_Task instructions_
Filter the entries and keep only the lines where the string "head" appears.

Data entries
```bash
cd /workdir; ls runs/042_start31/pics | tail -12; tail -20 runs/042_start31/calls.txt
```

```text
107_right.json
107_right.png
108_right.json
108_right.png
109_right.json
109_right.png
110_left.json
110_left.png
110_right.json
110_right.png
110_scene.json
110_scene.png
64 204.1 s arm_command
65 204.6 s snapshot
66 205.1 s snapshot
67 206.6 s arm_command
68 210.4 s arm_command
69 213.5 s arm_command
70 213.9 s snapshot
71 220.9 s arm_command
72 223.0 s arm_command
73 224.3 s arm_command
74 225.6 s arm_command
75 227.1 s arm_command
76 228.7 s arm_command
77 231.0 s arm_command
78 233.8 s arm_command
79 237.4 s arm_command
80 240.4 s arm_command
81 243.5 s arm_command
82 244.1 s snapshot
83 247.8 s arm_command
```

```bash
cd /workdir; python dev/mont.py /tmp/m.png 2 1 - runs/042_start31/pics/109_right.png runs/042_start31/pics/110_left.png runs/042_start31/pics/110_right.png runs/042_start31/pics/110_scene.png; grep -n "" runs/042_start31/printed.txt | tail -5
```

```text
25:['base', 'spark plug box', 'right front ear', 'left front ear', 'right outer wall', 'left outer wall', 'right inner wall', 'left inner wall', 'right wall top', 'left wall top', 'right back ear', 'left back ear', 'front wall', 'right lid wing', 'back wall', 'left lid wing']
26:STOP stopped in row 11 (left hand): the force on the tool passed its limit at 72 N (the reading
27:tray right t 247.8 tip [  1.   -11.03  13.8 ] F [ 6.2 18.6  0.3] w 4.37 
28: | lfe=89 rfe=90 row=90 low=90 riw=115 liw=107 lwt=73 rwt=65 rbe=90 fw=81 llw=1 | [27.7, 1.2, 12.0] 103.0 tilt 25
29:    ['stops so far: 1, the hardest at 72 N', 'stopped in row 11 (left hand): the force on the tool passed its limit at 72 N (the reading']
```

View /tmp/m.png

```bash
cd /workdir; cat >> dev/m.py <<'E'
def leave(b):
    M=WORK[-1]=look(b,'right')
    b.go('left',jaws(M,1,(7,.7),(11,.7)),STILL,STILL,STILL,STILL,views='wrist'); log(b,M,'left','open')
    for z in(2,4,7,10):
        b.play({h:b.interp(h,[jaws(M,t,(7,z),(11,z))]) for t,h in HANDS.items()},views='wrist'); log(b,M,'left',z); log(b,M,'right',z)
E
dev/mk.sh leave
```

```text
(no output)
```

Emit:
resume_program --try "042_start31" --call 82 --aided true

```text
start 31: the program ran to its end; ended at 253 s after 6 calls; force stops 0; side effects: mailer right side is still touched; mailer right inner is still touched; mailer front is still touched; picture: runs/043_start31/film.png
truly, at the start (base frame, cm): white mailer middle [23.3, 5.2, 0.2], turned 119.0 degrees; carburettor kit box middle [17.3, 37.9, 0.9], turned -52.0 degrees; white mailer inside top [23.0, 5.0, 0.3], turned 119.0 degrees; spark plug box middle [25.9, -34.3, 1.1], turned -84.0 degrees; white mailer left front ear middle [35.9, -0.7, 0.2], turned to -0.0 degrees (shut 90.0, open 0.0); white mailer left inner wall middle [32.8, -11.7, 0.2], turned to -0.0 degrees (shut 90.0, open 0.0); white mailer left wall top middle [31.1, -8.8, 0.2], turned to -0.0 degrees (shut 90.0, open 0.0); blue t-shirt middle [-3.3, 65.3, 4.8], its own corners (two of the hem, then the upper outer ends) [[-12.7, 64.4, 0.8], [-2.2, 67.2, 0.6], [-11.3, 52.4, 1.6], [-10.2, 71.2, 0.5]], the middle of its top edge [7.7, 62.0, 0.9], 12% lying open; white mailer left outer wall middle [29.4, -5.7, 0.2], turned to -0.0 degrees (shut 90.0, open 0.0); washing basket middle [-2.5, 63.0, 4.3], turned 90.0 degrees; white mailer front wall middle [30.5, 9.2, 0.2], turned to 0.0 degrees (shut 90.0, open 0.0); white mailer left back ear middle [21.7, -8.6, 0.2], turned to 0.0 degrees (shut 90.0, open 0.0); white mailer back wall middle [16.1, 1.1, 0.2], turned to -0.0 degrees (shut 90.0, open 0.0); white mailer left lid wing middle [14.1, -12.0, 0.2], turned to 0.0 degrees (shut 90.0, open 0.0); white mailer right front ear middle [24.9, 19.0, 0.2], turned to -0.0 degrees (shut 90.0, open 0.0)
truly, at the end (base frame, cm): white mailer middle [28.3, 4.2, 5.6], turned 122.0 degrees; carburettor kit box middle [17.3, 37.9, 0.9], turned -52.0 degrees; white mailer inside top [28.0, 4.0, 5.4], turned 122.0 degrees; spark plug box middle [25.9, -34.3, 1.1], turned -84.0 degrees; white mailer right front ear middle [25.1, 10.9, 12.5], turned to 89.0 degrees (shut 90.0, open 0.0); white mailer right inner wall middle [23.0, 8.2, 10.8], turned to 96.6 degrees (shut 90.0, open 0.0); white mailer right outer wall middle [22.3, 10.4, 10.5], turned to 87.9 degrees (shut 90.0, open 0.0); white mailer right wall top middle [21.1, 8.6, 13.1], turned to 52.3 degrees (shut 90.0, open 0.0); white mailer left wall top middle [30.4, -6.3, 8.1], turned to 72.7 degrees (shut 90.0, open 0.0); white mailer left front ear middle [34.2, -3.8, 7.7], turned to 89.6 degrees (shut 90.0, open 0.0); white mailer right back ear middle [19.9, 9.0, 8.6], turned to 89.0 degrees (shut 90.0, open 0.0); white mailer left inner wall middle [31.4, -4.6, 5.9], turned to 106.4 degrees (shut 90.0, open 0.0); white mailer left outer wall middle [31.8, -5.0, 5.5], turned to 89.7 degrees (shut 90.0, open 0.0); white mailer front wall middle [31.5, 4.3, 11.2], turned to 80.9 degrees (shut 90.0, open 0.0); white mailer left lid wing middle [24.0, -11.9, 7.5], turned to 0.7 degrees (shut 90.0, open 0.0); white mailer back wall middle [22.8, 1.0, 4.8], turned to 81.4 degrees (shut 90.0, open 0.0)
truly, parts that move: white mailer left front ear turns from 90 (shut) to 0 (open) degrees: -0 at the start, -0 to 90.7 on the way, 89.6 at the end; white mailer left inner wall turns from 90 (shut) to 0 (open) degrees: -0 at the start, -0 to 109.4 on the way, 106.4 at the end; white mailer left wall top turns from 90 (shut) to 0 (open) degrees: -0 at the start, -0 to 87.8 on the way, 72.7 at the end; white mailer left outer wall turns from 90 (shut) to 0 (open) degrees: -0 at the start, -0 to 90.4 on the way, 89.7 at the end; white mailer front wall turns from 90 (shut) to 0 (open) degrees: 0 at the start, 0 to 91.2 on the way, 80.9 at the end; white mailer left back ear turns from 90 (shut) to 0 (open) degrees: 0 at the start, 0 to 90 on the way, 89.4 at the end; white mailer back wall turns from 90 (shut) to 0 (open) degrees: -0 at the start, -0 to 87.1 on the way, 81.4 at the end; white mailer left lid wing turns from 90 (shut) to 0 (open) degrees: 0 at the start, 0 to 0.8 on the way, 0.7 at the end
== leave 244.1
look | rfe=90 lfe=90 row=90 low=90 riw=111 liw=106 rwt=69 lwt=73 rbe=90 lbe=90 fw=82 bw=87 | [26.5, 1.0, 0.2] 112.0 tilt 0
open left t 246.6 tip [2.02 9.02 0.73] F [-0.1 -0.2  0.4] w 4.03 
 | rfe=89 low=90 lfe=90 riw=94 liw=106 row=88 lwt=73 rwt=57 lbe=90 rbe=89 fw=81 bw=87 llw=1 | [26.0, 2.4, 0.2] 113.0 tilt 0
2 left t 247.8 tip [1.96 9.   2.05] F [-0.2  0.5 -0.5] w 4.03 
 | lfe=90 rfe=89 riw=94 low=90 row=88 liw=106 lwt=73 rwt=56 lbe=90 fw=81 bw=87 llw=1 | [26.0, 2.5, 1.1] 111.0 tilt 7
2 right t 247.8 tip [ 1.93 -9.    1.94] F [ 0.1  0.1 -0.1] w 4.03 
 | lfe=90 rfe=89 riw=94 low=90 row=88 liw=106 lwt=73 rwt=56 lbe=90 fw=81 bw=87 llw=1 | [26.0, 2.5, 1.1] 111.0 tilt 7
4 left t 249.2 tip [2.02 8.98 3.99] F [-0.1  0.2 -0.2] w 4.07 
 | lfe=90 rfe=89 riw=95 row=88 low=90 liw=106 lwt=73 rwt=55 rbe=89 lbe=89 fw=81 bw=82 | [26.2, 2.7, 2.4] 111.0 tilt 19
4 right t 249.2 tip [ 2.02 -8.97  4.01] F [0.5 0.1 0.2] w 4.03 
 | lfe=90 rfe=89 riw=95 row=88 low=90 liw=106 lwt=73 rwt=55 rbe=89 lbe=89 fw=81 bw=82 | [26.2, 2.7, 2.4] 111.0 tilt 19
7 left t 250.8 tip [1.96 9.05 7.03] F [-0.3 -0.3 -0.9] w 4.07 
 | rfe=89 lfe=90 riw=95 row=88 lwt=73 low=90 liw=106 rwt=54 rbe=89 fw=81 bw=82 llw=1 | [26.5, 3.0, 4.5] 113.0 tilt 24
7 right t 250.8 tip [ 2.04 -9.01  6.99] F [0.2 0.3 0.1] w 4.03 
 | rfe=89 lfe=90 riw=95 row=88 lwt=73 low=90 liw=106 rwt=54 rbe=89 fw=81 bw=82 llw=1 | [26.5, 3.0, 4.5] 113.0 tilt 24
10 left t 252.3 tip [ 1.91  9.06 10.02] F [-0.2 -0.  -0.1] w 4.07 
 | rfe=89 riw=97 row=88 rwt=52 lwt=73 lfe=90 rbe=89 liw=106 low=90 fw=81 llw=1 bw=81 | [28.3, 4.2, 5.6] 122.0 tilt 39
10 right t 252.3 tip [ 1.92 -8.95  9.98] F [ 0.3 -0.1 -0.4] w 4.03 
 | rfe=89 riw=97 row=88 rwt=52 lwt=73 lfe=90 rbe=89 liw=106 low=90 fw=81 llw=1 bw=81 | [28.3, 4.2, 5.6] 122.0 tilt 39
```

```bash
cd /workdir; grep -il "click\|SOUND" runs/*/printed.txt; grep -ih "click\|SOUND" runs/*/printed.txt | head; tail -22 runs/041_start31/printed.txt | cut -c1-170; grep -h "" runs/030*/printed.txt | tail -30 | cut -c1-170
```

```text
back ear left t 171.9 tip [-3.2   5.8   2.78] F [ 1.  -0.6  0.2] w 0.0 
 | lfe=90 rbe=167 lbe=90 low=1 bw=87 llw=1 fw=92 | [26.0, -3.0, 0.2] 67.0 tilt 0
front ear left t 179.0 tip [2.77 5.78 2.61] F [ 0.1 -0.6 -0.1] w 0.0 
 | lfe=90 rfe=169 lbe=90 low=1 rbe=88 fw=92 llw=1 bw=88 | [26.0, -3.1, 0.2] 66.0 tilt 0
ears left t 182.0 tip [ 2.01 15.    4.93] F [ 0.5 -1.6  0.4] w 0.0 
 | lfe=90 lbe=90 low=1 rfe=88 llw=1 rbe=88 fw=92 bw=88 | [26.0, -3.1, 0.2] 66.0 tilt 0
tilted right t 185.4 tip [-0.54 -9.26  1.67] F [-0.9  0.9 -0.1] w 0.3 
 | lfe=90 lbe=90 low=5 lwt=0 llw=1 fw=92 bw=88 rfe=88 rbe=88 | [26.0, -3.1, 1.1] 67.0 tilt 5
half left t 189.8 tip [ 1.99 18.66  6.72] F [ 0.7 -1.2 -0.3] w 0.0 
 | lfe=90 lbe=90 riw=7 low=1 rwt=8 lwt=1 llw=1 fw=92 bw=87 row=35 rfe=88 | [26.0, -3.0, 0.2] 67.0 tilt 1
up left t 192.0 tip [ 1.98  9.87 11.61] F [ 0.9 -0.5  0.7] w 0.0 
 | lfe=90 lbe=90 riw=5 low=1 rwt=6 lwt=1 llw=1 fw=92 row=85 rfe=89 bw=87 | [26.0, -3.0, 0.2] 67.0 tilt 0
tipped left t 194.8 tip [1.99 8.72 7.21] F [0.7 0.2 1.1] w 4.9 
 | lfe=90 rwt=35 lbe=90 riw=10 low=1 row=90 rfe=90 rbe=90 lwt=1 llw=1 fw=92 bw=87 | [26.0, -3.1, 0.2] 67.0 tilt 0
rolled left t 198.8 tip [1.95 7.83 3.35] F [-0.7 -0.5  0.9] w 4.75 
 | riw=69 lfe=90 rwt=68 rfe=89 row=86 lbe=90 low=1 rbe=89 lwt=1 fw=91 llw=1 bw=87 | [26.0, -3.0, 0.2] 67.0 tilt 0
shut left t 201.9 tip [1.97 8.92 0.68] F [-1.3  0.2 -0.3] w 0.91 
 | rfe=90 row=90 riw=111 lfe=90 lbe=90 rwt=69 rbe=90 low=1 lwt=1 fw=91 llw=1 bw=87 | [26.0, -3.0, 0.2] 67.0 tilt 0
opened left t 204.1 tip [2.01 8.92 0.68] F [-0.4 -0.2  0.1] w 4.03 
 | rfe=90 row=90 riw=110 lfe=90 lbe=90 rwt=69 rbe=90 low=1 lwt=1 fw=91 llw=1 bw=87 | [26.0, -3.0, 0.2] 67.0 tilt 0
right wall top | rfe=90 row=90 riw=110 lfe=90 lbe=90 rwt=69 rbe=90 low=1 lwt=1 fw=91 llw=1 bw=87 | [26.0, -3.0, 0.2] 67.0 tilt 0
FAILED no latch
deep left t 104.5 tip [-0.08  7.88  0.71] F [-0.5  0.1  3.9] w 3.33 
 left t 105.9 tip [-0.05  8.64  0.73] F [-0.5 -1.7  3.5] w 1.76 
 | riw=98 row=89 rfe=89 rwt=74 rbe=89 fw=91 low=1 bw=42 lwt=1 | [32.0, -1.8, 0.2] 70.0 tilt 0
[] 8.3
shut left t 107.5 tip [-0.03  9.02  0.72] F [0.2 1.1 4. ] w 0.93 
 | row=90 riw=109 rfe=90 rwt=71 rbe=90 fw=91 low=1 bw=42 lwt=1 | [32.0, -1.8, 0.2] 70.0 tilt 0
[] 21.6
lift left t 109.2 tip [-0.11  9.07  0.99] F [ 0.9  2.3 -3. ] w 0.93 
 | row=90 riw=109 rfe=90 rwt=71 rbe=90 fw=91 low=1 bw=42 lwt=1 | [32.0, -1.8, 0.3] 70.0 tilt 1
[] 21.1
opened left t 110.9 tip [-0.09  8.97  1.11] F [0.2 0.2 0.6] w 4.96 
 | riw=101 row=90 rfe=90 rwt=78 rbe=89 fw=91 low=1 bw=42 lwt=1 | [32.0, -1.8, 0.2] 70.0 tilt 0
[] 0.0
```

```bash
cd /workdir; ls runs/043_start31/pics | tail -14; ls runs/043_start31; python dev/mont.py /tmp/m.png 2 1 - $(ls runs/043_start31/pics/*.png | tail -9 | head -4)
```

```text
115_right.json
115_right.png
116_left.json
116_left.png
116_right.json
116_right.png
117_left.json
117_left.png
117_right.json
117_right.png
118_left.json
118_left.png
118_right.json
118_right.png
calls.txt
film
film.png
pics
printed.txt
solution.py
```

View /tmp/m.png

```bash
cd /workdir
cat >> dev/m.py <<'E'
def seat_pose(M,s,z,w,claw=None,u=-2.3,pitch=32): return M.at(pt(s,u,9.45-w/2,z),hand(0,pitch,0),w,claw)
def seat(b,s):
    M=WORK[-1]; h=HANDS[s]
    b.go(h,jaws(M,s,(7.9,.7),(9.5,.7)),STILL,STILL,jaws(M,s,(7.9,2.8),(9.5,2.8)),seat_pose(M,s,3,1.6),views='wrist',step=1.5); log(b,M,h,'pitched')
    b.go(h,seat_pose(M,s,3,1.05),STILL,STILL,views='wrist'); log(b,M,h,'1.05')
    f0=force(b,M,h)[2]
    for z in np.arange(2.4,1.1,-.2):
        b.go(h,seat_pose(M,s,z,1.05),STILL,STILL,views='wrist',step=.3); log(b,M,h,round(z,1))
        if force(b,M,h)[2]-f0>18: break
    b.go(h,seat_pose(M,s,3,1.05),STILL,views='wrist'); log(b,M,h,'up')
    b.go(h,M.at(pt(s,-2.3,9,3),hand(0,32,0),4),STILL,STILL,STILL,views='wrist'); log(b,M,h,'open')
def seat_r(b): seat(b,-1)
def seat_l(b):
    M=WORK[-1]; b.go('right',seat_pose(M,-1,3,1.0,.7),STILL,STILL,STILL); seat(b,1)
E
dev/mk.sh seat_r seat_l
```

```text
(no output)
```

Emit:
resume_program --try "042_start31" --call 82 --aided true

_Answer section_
cd /workdir; grep -il "click\|SOUND" runs/*/printed.txt; grep -ih "click\|SOUND" runs/*/printed.txt | head; tail -22 runs/041_start31/printed.txt | cut -c1-170; grep -h "" runs/030*/printed.txt | tail -30 | cut -c1-170
cd /workdir; ls runs/043_start31/pics | tail -14; ls runs/043_start31; python dev/mont.py /tmp/m.png 2 1 - $(ls runs/043_start31/pics/*.png | tail -9 | head -4)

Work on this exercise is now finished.